1.   DEFINITION OF TERMS

1.1  DEFINITIONS. As used in this Agreement, all exhibits hereto and in any
note, certificate, report, or other Loan Documents made or delivered pursuant to
this Agreement, the following terms have the respective meanings assigned to
them in this SECTION 1 or in the SECTION or recital referred to below:

"ADVANCE" means the disbursement by the Lender of a sum or sums lent to the
Company pursuant to this Agreement.

"ADVANCE DATE" has the meaning set forth in SECTION 2.2(a).

"AGREEMENT" means this Credit Agreement, including the EXHIBITS hereto, as the
same may be renewed, extended, amended, or modified from time-to-time

"CREDIT COMMITMENT" means $300,000, as the same may be decreased by the Company
pursuant to SECTION 2.1 or terminated by the Lender pursuant to SECTION 3.2.

"EVENT OF DEFAULT" has the meaning set forth in SECTION 3.1.

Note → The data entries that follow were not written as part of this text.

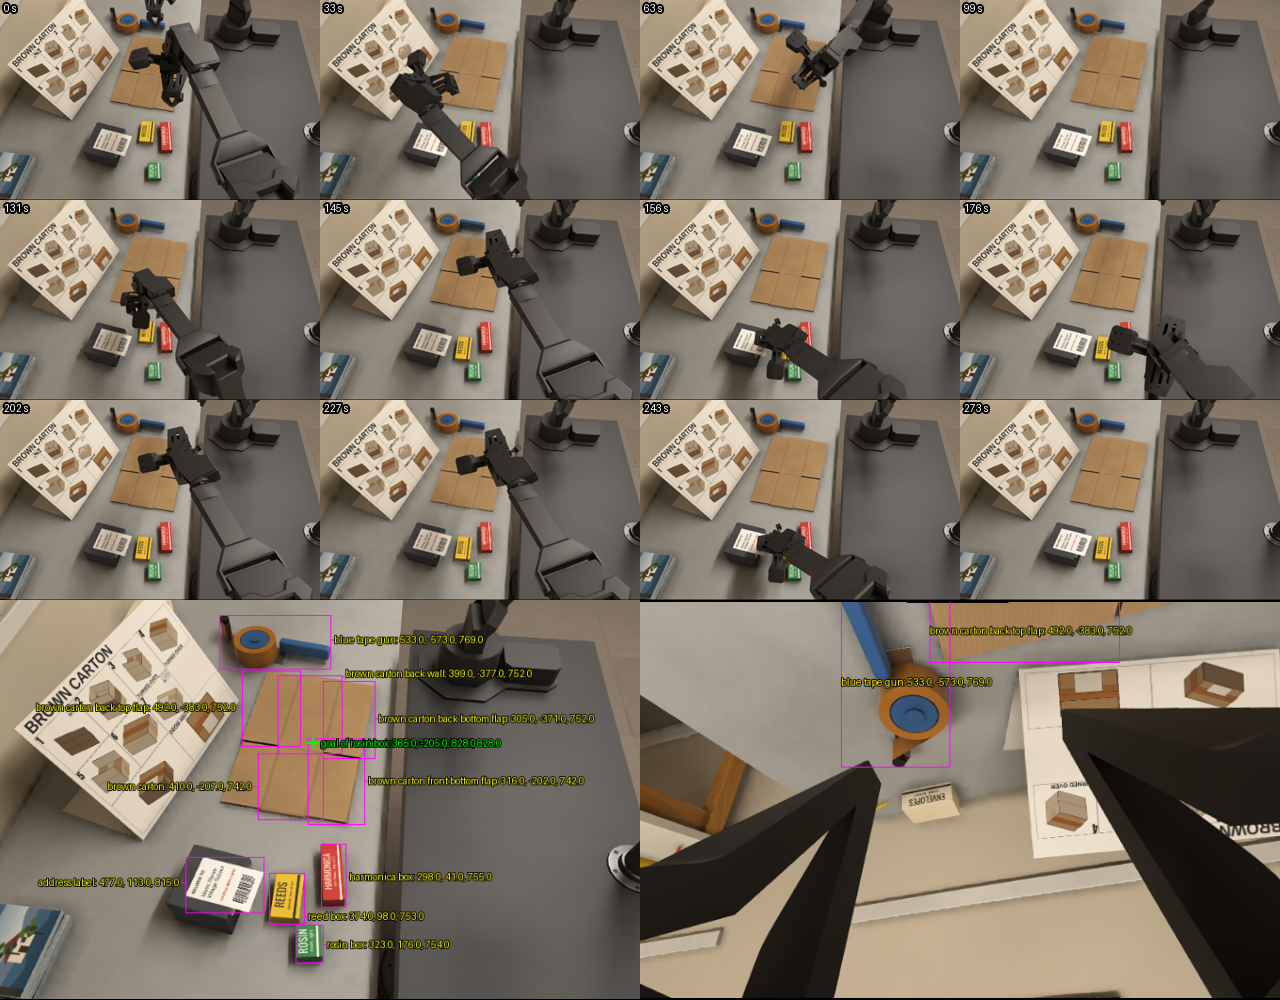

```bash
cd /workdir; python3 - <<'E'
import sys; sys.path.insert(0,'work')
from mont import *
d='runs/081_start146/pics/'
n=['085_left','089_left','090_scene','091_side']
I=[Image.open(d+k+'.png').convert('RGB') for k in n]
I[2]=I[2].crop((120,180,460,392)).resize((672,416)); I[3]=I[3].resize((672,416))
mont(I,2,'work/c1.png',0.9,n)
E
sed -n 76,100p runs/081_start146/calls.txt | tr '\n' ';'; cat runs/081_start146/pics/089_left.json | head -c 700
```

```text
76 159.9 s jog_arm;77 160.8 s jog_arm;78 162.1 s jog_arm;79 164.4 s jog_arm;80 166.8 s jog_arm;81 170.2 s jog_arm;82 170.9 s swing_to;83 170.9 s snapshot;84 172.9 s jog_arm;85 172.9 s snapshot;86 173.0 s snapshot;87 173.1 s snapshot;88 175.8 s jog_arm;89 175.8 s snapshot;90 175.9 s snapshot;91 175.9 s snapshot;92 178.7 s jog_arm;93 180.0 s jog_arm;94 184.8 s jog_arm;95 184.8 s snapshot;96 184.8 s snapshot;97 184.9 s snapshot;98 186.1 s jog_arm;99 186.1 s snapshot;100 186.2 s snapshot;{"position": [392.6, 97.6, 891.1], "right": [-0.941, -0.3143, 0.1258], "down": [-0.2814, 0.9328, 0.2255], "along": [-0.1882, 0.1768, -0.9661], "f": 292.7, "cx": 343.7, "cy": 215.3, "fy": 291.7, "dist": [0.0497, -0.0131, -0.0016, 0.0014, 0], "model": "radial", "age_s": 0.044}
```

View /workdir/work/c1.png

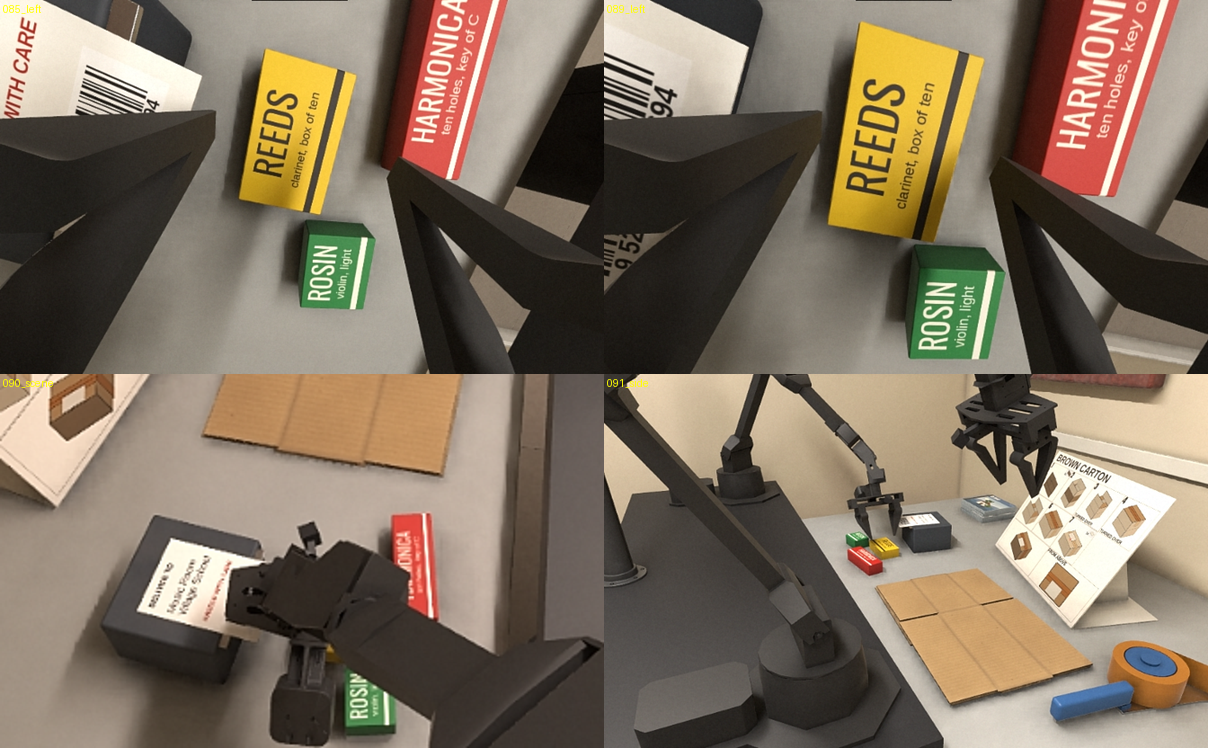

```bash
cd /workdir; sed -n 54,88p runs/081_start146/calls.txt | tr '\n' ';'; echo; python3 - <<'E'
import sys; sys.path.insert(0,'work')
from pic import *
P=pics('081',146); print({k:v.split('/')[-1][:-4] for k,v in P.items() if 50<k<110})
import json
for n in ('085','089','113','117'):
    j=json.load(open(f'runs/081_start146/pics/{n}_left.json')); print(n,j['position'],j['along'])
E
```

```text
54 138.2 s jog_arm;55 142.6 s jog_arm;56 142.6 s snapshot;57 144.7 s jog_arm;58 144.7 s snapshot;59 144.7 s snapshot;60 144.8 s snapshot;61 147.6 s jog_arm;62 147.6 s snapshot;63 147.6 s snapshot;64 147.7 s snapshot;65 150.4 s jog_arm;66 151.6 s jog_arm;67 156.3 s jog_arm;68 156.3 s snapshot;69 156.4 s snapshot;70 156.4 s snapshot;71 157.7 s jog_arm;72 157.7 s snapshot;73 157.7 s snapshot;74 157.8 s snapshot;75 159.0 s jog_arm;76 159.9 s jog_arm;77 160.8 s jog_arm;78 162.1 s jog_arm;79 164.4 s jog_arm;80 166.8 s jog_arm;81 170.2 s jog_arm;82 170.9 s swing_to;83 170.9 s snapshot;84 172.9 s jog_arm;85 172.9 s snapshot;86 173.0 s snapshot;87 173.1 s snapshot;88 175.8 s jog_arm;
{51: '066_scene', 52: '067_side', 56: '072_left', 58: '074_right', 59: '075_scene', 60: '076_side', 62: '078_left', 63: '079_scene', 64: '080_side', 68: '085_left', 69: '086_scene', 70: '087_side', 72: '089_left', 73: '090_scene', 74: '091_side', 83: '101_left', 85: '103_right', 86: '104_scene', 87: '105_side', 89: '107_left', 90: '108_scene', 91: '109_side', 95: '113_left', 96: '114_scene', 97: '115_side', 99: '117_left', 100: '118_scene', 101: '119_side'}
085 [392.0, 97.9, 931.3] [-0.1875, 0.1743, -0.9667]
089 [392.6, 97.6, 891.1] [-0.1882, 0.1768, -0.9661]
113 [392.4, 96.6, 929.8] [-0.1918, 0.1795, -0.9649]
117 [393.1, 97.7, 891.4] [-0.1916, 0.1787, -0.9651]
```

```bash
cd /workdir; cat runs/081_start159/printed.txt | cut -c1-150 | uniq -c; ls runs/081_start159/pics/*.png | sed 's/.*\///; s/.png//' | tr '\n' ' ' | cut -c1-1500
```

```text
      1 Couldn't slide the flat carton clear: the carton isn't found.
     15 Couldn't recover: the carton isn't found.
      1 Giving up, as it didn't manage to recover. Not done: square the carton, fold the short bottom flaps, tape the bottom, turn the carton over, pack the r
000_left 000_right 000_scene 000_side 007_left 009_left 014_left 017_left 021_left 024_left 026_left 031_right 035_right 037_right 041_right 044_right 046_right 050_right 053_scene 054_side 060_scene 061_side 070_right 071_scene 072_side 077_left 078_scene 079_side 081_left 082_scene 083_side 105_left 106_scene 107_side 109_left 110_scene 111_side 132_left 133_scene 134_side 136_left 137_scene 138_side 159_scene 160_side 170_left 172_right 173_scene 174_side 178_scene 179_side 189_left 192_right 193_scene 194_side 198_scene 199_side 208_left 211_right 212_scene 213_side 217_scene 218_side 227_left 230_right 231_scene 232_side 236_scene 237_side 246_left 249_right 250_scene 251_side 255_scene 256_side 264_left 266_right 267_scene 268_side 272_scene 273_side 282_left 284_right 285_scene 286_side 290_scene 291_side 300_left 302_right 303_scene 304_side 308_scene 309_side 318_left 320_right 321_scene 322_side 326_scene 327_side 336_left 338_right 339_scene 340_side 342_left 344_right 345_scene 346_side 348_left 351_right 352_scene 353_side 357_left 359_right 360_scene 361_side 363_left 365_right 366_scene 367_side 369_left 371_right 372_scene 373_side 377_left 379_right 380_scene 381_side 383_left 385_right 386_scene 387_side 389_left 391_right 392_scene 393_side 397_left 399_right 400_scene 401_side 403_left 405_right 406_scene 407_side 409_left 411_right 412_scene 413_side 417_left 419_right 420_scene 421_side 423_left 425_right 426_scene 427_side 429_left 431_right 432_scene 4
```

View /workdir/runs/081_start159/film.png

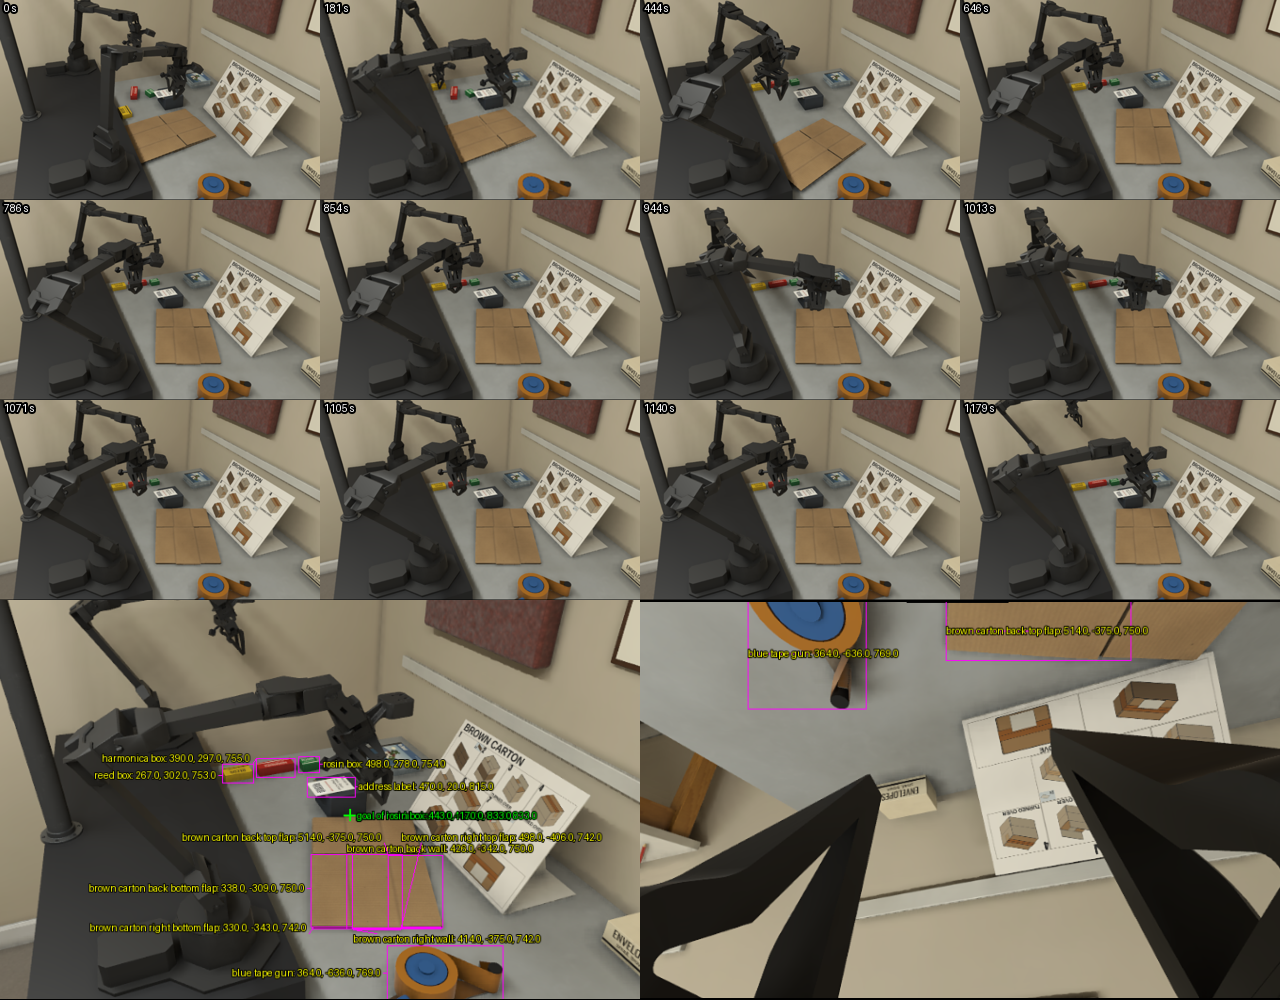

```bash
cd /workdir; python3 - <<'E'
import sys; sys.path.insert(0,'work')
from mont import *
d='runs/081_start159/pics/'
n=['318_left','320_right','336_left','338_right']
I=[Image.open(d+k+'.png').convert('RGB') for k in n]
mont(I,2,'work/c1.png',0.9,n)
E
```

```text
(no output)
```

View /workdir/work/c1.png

"GAAP" means those generally accepted accounting principles and practices,
applied on a consistent basis, which are recognized as such by the American
Institute of Certified Public Accountants acting through its Accounting
Principles Board and the Financial Accounting Standards Board and/or their
respective successors and which are applicable in the circumstances as of the
date in question.

"LOAN DOCUMENTS" means this Agreement, the Note and any agreements, documents
(and with respect to this Agreement, and such other agreements and documents,
any renewals, extensions, amendments, or supplements thereto), or certificates
at any time executed or delivered pursuant to the terms of this Agreement.

"MATERIAL ADVERSE CHANGE" means any act, circumstance, event or series of acts,
circumstances or events that has a material adverse effect on the business,
operations, property or financial condition of the Company and its subsidiaries,
including, without limitation, the following: (a) the failure of New Wheel
Technology to reach the "Milestone" by the "Termination Date", as such terms are
defined in that certain Agreement and Plan of Merger, dated as of February 14,
2000, by and among the Company, Astounding Acquisition Corporation, Allan
Blevins, Michael Shepperd and New Wheel Technology, Inc., a California
corporation (the "Merger Agreement"), or (b) the loss to the Company and its
subsidiaries of the services of Ray Willenberg, Jr. at any time, or the services

                                       1
<PAGE>

of both Allan Blevins and Michael Shepperd prior to the "Milestone" being
reached, as such term is defined in the Merger Agreement.

"NEW WHEEL TECHNOLOGY" means New Wheel Technology, Inc., a subsidiary of the
Company.

 "NOTE" means the Note executed by the Company and delivered pursuant to the
terms of this Agreement, a form of which is attached hereto as EXHIBIT A,
together with any renewals, extensions, or modifications thereof.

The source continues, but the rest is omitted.